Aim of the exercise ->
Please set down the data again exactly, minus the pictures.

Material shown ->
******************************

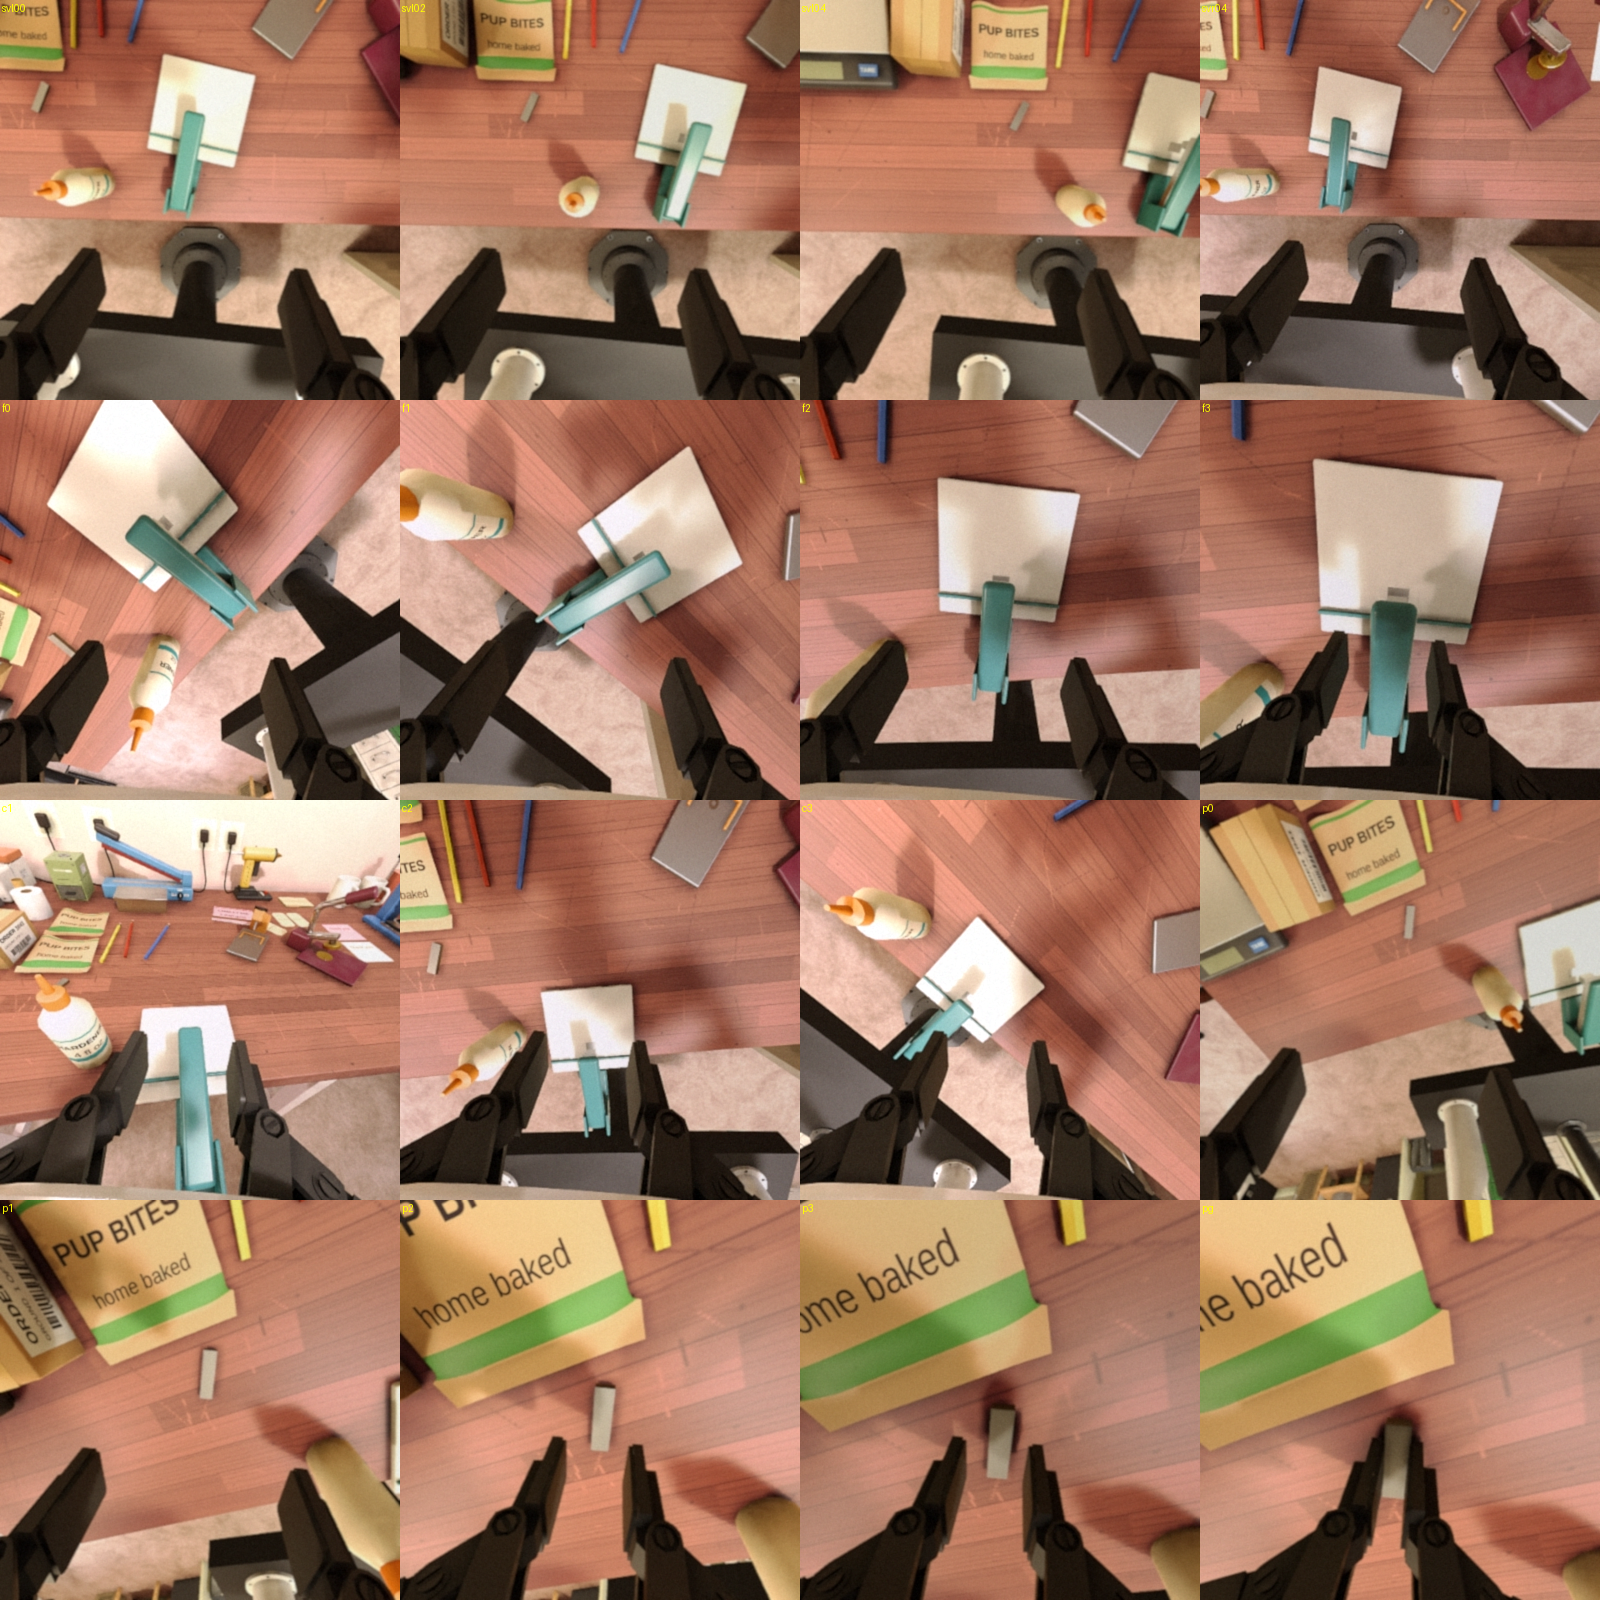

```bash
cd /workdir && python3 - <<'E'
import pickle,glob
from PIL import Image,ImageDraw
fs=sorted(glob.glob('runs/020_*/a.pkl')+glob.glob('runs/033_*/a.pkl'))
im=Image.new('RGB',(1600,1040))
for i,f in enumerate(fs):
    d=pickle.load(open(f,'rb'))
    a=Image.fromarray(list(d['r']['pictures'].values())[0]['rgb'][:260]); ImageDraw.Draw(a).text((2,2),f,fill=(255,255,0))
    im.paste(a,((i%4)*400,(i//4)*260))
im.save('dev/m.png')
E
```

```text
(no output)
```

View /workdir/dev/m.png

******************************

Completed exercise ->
```bash
cd /workdir && python3 - <<'E'
import pickle,glob
from PIL import Image,ImageDraw
fs=sorted(glob.glob('runs/020_*/a.pkl')+glob.glob('runs/033_*/a.pkl'))
im=Image.new('RGB',(1600,1040))
for i,f in enumerate(fs):
    d=pickle.load(open(f,'rb'))
    a=Image.fromarray(list(d['r']['pictures'].values())[0]['rgb'][:260]); ImageDraw.Draw(a).text((2,2),f,fill=(255,255,0))
    im.paste(a,((i%4)*400,(i//4)*260))
im.save('dev/m.png')
E
```

```text
(no output)
```

View /workdir/dev/m.png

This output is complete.